Mathematical Finance & Financial Data Science Seminar
Learning Hidden Markov Models by Penalizing Jumps
Speaker: Peter Nystrup, Postdoctoral Fellow, Lund University & Visiting Researcher at NYU Courant
Location: 60 Fifth Avenue Room 527
Date: Wednesday, October 23, 2019, 3:30 p.m.
Synopsis:
Hidden Markov models are a popular choice for inferring the hidden state of financial markets. When a hidden Markov model is misspecified or misestimated, it often leads to unrealistically rapid switching dynamics. In many applications, however, the model is only useful if the underlying state sequence has a certain level of persistence. We propose a novel estimation approach based on clustering temporal features while penalizing jumps. We compare the approach to spectral clustering and the standard approach of maximizing the likelihood function in an extensive simulation study and an application of financial data. The advantages of the proposed jump estimator include that it learns the hidden state sequence and model parameters simultaneously and faster while providing control over the transition rate, it is less sensitive to initialization, it performs better when the number of states increases, and it is robust to misspecified conditional distributions. The value of estimating the true persistence of the state process is illustrated through a simple trading strategy where improved estimates result in much lower transaction costs.
Important: Non-NYU attendees need to email Daisy Calderon, mojar@cims.nyu.edu, by October 22 to be added to the guest list in order to get access to the building. Room size is limited and seats are available on a first-come first-serve basis.
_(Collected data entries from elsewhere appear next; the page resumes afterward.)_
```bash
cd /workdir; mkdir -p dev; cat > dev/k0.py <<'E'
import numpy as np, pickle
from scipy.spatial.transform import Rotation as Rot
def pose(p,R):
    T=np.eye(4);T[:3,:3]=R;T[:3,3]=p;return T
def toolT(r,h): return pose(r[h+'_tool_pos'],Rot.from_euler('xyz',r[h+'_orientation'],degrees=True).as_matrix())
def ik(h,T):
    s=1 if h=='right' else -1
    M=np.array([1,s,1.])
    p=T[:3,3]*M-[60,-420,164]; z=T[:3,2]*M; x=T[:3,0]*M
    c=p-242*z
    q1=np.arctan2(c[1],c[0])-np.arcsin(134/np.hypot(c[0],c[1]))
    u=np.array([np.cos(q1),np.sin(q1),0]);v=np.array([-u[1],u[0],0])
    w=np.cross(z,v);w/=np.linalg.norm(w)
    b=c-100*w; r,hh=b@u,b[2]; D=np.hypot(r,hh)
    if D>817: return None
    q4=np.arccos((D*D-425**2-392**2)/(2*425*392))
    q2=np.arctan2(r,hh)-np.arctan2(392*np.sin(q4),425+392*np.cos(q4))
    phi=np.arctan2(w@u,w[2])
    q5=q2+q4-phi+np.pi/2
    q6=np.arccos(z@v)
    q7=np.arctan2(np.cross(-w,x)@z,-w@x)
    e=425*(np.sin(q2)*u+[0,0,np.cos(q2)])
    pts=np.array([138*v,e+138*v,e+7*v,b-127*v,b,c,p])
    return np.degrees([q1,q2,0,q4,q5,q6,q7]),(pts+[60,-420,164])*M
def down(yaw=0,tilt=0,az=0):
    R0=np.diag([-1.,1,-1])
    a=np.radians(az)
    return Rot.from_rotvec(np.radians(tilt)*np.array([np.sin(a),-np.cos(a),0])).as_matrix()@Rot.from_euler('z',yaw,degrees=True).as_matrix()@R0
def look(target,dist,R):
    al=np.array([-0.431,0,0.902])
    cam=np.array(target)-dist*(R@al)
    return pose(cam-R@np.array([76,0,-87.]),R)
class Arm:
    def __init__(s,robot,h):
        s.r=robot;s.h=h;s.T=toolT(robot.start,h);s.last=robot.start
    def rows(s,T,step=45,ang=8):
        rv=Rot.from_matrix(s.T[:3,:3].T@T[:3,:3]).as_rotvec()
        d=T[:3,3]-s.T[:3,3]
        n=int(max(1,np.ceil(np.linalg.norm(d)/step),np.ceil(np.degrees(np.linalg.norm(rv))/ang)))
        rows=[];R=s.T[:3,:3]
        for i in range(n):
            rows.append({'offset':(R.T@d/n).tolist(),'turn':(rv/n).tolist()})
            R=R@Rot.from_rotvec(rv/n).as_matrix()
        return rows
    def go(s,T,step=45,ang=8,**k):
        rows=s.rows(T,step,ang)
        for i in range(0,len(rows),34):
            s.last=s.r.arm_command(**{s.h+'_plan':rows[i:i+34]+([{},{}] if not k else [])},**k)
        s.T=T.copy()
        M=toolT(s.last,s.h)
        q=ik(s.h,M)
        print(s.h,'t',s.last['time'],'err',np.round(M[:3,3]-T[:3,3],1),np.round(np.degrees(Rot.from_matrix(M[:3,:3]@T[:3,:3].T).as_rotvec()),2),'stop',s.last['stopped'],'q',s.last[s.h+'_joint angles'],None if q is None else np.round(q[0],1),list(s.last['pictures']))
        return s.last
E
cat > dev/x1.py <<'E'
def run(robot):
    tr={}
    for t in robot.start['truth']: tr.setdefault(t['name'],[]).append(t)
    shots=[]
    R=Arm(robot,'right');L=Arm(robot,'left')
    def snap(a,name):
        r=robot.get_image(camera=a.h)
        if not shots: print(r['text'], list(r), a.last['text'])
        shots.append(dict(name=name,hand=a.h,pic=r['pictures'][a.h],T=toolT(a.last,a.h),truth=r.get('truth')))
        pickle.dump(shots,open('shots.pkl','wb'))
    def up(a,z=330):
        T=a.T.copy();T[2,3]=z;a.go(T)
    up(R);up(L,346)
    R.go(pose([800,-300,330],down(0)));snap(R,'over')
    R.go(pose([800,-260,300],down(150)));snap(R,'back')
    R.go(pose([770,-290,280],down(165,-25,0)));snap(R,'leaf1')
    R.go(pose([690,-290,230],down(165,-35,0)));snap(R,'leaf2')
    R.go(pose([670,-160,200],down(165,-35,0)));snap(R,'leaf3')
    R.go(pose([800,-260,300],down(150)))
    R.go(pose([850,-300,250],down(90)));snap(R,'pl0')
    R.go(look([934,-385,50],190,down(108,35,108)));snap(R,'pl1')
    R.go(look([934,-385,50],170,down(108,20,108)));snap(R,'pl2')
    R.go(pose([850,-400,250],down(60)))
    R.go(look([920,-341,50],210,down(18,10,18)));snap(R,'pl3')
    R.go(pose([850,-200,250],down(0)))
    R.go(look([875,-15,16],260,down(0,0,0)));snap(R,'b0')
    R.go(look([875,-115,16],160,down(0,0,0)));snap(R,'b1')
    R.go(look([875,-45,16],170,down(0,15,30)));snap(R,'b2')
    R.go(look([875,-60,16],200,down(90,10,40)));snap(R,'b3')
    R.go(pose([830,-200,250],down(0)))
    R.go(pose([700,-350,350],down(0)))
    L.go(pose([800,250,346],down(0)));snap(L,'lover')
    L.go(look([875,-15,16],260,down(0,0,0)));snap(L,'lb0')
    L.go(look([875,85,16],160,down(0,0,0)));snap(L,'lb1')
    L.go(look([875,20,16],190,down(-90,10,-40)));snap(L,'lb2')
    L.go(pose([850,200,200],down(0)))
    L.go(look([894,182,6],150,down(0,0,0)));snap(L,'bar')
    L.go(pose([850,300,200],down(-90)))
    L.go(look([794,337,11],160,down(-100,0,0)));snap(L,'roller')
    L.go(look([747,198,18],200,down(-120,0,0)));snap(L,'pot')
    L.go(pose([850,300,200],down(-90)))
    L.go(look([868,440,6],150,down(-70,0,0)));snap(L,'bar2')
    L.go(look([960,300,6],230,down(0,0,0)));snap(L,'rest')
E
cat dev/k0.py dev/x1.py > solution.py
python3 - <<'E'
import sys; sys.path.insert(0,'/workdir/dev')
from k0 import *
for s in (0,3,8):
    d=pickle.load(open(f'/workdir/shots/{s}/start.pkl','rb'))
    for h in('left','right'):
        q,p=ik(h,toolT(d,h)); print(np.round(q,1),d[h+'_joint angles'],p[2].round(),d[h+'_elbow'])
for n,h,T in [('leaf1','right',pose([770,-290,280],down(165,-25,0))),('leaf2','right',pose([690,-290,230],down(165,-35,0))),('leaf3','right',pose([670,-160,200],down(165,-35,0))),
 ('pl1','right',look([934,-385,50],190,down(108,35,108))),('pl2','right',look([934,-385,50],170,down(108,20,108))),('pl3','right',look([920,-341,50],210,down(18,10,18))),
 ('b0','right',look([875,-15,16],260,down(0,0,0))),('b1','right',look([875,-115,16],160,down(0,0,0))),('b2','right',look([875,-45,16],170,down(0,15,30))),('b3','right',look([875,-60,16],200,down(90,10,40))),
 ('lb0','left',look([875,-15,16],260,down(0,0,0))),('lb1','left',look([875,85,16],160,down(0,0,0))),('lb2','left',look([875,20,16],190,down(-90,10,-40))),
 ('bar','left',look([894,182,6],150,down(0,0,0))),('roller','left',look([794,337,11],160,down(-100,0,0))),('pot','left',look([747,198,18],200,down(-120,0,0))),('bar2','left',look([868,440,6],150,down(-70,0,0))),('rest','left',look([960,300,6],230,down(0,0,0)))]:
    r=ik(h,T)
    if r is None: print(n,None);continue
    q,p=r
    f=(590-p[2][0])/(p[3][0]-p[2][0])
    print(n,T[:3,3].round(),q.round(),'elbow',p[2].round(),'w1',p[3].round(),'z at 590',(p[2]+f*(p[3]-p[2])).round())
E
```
Peter Nystrup is a Postdoctoral Fellow in the Division of Mathematical Statistics at Lund University in Sweden and in the Department of Applied Mathematics and Computer Science at the Technical University of Denmark. He is also the Head of Research at startup quant hedge fund Annox and currently a Visiting Postdoc at NYU Courant. He has previously been a Visiting Researcher at Stanford University and has worked in equity sales at Nordea Markets, in the investment department at Danish pension fund Sampension, and as an external consultant on advanced analytics at the energy company Ørsted.
Dr. Nystrup earned his B.Sc. in Engineering degree in Mathematics and Technology from the Technical University of Denmark (DTU) in 2012, followed by a M.Sc. (Hons.) in Engineering degree in Mathematical Modeling and Computation in 2014. In 2018, he was awarded the Ph.D. degree in Engineering from DTU upon completion of a research project on dynamic asset allocation and identification of regime shifts in financial time series. His research has been published in leading journals covering topics from quantitative finance and portfolio management to forecasting, optimization, and operations research.